Research by consultancy GreySpark Partners found that nearly half of all ICOs launched in 2017 and 2018 failed to raise any funds, and the practice was prone to fraud, leading to increased regulation and severe penalties for non-compliance in the industry . Therefore, our data shows that only 5 token ICOs failed.

After a tumultuous first decade for cryptocurrencies, what's next?

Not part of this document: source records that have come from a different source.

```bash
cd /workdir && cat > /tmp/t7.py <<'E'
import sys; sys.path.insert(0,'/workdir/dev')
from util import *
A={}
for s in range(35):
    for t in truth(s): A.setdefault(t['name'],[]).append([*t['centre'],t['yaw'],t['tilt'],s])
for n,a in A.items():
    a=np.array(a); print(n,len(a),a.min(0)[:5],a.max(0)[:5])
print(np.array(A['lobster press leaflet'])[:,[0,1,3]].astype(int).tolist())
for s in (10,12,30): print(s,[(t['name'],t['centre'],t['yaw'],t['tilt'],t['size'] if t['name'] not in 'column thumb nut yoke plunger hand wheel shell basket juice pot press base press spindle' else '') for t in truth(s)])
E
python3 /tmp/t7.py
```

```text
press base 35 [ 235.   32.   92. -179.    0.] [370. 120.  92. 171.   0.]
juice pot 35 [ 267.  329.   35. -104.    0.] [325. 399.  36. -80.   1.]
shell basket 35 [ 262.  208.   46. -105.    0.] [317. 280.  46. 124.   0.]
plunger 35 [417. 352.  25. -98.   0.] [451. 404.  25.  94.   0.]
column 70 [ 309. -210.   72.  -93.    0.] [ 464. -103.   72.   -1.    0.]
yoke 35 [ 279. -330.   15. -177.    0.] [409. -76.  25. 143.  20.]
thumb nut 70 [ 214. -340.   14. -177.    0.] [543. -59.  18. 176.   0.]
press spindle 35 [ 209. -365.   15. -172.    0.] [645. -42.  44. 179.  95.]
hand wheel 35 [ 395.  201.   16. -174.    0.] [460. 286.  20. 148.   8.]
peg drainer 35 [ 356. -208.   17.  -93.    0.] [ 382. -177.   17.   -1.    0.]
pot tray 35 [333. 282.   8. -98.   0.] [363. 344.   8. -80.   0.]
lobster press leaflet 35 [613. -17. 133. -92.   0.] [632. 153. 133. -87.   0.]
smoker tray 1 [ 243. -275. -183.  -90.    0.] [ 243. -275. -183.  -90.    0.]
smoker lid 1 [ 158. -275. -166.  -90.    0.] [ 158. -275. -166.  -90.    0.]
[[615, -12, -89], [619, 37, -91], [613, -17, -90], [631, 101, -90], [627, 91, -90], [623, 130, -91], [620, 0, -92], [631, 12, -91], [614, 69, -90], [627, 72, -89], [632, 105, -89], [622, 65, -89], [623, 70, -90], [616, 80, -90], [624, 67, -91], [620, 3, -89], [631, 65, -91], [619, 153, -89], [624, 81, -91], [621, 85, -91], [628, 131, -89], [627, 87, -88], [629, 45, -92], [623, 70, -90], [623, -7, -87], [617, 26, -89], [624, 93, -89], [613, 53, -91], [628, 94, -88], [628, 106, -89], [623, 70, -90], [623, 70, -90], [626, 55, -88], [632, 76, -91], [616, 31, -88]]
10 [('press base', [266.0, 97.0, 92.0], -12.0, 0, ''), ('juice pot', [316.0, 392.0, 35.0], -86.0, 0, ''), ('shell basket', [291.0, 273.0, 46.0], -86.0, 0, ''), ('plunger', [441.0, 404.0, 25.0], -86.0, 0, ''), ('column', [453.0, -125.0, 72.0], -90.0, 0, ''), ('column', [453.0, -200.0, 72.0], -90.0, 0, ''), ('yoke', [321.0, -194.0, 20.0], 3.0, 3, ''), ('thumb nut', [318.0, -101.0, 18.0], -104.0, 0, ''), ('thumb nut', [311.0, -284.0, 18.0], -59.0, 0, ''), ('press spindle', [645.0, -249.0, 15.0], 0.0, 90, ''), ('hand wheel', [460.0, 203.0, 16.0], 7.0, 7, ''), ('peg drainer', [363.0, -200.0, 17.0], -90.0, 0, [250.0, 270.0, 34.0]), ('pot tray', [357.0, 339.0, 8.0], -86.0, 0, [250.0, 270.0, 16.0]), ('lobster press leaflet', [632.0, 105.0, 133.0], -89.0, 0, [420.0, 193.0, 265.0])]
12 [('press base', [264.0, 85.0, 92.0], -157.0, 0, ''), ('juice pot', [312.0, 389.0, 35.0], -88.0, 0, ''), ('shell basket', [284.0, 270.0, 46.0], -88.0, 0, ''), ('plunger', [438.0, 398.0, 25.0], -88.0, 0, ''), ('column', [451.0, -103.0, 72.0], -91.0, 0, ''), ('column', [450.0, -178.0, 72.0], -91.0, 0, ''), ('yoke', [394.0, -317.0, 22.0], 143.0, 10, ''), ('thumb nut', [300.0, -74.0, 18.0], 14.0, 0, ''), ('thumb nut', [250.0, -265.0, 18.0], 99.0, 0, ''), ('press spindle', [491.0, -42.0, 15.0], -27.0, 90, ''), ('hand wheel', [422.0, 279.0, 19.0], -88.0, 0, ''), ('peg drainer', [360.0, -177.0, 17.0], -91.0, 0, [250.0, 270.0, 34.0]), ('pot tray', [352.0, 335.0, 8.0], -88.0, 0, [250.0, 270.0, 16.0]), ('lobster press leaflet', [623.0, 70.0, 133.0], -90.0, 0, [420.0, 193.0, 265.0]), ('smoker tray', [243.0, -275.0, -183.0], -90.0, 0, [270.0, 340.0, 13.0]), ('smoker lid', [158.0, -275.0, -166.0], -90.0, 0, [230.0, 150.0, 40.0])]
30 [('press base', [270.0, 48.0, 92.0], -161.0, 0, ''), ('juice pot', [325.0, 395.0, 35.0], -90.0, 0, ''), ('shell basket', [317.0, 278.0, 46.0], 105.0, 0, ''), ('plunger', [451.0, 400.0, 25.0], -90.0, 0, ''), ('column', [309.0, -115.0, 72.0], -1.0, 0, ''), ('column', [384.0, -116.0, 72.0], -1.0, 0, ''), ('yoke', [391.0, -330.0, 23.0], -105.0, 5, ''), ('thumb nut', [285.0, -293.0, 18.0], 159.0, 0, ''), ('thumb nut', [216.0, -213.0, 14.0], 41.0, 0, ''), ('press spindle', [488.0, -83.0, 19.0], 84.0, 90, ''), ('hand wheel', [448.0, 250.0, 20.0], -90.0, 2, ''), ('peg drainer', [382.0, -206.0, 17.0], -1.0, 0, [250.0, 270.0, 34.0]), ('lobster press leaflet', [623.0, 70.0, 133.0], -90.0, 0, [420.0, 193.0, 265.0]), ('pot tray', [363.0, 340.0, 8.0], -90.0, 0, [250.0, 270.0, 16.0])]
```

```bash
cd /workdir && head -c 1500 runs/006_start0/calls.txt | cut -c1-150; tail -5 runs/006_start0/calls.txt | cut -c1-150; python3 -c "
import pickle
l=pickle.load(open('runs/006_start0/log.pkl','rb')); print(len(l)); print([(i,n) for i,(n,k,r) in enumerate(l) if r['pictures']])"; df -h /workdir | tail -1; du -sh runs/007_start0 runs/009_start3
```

The cryptocurrency market is growing at an unprecedented rate, and rapidly advancing technology is bringing new investment opportunities—most notably 2021's NFT boom. Bitcoin still dominates the market, with some investors predicting that its price could reach $100,000 by 2023. However, in 2021, the value of Ethereum has increased by 409%. Analysts expect Ethereum to be worth $4.9 billion to the crypto industry by 2030, despite the global instability caused by Russia’s invasion of Ukraine, leading to a global economic downturn.

Many experts have compared the growth of cryptocurrencies to the "dotcom bubble" of the early 2000s, when innovations led to a surge of internet companies and investors looking for the next Amazon or eBay. In contrast, 2013 and 2017 saw a surge in cryptocurrency investment, with new currencies flooding the market and investors racing to cash in on the “next big thing.”

While many of these tokens disappeared due to lack of investment, failed ICOs, or scams, the market also faces numerous challenges in regulating cryptocurrencies to protect investors. But the investment community has taken the crypto industry seriously, and cryptocurrencies have proven their ability to disrupt traditional financial markets over the past decade.